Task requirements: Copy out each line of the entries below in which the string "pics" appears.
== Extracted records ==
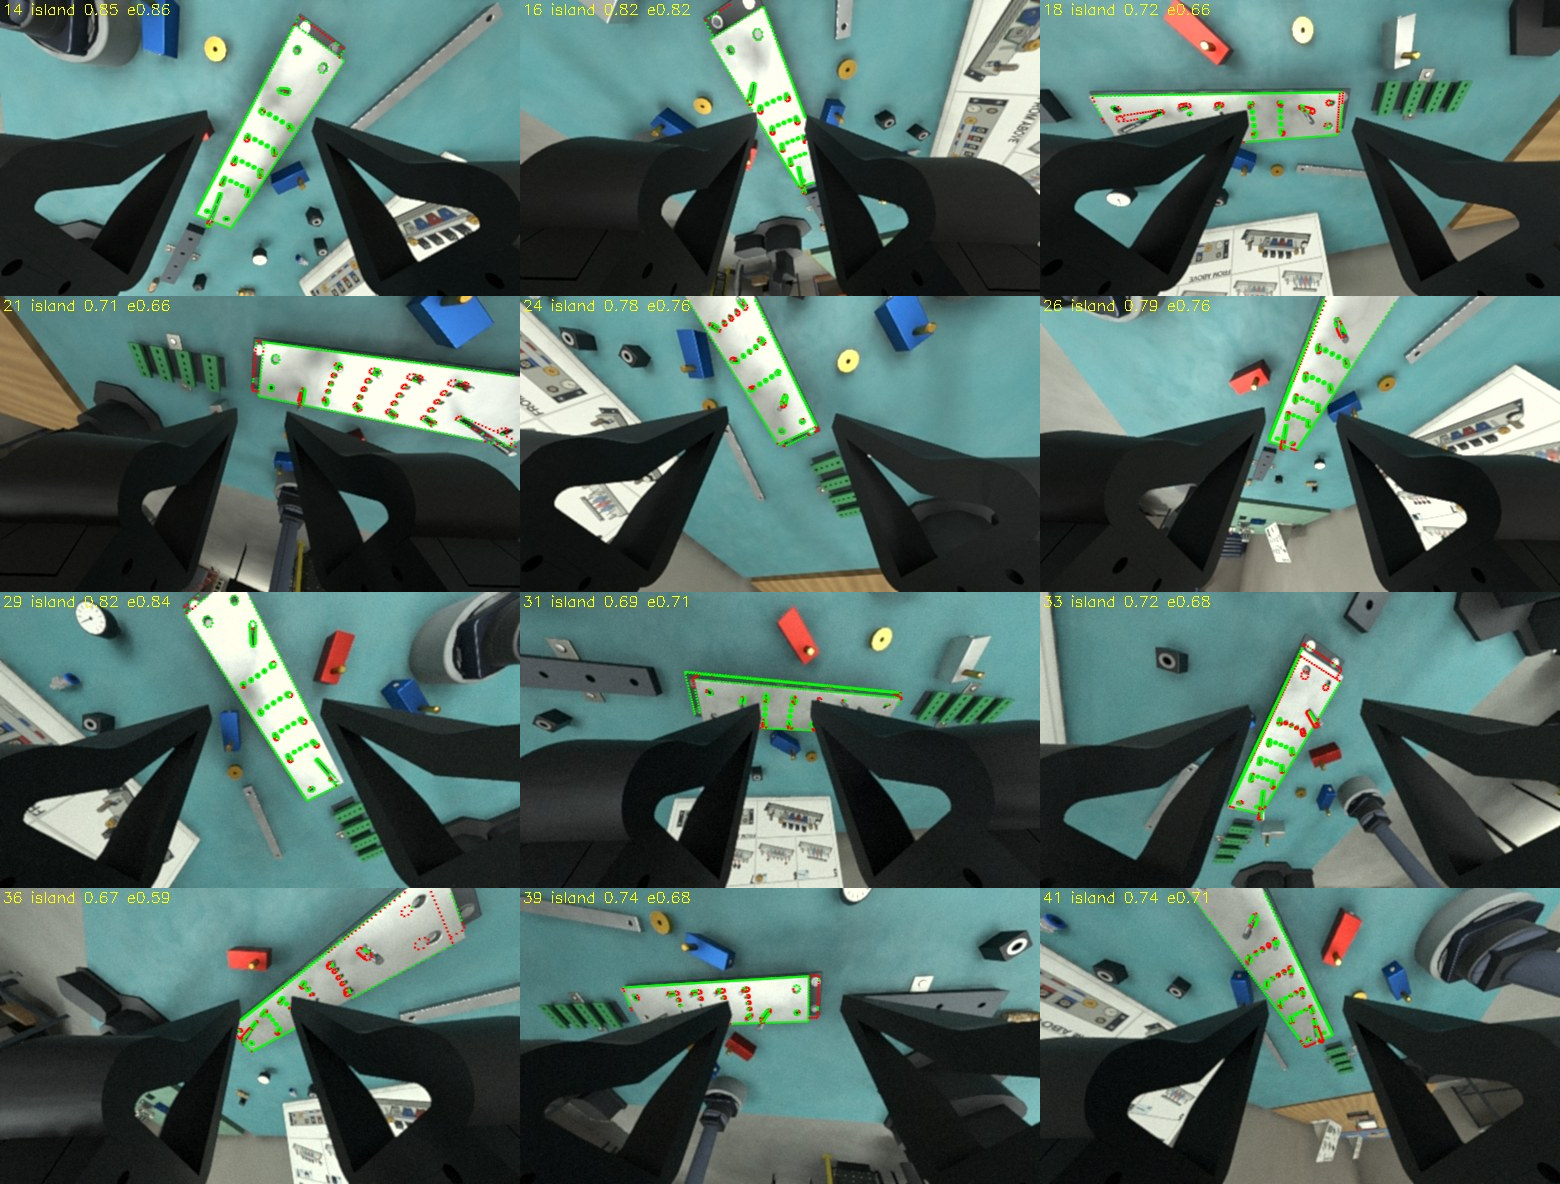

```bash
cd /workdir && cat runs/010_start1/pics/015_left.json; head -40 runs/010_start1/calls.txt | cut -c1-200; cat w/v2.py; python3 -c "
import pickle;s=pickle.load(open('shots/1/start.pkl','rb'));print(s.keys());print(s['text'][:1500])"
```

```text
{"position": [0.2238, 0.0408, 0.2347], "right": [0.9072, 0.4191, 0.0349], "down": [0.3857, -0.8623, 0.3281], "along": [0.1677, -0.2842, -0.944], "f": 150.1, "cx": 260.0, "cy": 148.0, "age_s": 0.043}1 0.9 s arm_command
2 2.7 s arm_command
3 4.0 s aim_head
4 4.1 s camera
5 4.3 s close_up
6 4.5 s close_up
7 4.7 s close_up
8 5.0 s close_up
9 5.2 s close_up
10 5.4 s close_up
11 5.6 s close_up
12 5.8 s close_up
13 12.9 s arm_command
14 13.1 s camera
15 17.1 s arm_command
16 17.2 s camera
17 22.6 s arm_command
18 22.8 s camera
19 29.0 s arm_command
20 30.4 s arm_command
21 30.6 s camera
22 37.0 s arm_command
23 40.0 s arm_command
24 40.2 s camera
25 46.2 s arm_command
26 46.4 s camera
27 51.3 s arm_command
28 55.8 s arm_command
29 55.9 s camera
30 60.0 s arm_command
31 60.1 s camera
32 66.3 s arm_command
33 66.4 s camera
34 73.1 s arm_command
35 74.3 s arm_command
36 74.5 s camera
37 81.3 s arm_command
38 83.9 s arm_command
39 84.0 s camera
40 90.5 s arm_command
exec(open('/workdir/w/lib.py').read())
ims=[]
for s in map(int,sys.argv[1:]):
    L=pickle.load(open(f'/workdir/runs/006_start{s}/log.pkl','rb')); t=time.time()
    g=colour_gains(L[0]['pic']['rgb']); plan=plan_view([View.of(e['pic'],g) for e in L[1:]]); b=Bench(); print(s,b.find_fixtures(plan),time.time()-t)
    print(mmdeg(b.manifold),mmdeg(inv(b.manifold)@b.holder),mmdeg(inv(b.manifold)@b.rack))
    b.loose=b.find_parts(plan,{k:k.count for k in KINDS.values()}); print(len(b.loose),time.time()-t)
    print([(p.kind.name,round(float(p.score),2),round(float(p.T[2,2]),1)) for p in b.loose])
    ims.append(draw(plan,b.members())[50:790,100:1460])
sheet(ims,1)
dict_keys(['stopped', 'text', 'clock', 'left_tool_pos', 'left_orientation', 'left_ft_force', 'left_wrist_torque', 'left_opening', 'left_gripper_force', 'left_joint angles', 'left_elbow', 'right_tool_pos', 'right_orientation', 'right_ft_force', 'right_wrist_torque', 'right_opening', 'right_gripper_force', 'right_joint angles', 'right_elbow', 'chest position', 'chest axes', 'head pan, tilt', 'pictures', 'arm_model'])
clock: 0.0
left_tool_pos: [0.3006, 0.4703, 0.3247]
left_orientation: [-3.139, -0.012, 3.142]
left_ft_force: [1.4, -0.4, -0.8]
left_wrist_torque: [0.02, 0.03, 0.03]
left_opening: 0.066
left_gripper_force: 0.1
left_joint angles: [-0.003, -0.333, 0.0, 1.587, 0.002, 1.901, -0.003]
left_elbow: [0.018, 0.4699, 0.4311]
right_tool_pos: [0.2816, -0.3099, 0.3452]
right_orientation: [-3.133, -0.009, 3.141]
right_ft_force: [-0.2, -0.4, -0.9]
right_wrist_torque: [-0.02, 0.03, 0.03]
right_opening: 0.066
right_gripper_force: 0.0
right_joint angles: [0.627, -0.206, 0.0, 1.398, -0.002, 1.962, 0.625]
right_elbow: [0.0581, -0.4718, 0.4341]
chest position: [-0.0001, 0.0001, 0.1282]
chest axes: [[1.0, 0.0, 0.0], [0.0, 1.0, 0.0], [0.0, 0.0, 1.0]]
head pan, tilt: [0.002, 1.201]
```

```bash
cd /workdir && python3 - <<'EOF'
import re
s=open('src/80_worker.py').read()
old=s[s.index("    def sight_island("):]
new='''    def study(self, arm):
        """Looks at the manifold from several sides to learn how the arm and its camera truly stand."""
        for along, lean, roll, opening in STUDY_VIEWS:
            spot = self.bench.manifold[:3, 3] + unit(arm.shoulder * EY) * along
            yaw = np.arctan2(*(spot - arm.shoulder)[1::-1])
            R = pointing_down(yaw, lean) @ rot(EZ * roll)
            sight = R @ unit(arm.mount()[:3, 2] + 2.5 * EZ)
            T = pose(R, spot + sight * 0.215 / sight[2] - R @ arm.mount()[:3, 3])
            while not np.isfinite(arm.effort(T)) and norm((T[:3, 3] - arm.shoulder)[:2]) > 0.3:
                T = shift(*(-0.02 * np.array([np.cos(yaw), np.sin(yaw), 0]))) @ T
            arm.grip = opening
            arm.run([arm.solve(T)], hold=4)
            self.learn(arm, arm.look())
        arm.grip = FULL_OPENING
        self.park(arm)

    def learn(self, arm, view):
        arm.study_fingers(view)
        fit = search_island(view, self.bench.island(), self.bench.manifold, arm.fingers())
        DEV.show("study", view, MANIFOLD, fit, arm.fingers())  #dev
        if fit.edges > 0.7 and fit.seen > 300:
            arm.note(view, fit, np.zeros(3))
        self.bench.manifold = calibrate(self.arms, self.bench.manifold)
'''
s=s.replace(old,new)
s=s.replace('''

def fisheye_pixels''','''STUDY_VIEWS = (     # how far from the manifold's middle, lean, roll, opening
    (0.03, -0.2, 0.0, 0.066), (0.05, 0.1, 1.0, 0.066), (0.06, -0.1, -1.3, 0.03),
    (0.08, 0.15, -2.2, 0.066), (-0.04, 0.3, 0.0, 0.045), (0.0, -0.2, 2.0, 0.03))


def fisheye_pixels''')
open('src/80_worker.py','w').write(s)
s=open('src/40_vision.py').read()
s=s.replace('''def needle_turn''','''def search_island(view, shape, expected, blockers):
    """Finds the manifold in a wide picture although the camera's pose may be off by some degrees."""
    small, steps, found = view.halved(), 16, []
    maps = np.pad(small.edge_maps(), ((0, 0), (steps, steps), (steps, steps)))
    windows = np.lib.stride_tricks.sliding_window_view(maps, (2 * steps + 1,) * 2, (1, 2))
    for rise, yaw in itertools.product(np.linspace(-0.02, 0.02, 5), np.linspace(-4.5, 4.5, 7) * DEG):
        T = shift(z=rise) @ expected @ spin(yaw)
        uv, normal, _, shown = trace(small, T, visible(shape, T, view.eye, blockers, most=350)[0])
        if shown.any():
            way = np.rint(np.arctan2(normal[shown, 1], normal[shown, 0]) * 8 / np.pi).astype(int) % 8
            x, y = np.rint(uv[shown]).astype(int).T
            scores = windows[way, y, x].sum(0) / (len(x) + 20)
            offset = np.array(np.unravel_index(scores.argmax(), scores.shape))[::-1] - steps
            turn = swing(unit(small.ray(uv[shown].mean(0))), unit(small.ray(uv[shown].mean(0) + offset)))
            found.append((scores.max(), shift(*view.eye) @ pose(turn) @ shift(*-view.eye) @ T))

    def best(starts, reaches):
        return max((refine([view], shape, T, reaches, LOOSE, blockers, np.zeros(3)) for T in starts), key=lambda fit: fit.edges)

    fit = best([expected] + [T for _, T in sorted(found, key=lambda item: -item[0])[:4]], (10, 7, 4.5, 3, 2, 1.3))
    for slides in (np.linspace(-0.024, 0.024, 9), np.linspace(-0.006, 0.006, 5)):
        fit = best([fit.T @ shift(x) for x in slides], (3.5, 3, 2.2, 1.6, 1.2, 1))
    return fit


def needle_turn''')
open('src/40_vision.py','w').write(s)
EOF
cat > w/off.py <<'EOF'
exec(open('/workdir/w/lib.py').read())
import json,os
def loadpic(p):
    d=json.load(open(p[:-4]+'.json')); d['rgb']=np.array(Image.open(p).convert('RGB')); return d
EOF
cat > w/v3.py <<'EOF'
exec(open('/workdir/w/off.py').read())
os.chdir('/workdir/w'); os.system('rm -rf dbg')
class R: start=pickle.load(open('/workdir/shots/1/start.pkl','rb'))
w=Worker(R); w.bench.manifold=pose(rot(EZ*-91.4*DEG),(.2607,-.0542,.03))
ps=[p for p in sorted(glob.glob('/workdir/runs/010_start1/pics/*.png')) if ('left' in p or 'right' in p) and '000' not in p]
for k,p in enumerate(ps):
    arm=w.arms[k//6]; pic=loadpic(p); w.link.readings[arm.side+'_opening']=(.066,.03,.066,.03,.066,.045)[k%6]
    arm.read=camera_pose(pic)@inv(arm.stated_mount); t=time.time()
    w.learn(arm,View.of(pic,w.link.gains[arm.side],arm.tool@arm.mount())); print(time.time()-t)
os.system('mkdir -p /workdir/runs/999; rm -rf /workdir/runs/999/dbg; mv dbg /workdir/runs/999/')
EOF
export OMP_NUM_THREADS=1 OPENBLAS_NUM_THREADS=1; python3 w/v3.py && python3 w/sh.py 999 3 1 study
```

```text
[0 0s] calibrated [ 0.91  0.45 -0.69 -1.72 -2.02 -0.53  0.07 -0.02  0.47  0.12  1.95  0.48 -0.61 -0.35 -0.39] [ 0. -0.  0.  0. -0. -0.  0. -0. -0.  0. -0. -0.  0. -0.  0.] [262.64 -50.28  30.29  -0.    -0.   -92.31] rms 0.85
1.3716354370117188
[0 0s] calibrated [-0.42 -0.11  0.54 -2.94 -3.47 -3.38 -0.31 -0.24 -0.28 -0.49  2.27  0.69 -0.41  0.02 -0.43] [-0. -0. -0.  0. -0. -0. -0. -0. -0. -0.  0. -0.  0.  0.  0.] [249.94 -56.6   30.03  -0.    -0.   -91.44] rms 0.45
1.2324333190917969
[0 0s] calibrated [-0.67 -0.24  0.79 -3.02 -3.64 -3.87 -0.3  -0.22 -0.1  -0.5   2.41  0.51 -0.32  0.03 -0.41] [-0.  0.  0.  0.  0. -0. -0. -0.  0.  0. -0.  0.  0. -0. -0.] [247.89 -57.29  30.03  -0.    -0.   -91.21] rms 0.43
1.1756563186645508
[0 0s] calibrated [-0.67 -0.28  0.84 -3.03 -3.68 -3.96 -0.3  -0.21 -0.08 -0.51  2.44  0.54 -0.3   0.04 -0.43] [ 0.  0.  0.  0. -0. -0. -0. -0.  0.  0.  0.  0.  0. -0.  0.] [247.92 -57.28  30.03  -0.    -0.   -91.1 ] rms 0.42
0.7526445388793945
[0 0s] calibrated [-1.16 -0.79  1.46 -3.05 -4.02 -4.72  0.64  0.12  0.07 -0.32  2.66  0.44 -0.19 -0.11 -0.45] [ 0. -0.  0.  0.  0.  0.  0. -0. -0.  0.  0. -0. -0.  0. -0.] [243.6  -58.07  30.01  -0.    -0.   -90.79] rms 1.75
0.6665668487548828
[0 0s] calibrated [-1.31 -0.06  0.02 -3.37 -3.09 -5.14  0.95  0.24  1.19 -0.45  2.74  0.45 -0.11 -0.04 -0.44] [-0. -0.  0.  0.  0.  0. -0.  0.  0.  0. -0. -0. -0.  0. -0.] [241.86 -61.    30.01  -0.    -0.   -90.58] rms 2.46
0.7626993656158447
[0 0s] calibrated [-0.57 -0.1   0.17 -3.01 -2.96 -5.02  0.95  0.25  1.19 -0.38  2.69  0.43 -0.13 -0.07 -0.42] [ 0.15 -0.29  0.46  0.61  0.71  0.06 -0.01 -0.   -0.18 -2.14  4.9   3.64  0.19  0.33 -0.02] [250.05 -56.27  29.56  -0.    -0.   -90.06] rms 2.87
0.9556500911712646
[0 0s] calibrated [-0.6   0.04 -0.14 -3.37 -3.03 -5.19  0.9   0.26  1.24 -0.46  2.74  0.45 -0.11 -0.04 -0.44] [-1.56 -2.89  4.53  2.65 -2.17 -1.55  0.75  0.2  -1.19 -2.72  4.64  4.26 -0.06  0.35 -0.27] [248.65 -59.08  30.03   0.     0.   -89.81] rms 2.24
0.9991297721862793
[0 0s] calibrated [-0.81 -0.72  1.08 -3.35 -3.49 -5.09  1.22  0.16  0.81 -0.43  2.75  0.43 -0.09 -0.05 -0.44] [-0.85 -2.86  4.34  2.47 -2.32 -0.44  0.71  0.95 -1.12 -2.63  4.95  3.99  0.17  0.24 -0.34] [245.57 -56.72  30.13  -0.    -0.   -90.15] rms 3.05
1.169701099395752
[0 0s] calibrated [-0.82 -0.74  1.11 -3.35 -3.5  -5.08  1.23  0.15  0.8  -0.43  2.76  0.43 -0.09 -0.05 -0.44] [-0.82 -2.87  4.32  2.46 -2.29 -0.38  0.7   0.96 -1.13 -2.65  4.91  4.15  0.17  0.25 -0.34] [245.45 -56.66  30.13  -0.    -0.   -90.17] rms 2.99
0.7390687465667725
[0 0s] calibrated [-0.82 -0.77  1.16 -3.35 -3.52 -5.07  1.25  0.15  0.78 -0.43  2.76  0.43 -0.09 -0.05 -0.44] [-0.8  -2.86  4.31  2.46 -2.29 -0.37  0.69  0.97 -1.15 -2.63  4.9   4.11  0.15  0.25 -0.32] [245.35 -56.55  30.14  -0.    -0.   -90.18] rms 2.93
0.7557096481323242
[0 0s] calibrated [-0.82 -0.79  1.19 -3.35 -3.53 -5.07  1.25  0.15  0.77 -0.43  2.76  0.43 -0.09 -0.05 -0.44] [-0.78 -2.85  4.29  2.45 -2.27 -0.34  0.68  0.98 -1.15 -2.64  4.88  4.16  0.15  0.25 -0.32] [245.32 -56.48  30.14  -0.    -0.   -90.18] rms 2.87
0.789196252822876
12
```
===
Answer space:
cd /workdir && cat runs/010_start1/pics/015_left.json; head -40 runs/010_start1/calls.txt | cut -c1-200; cat w/v2.py; python3 -c "
ps=[p for p in sorted(glob.glob('/workdir/runs/010_start1/pics/*.png')) if ('left' in p or 'right' in p) and '000' not in p]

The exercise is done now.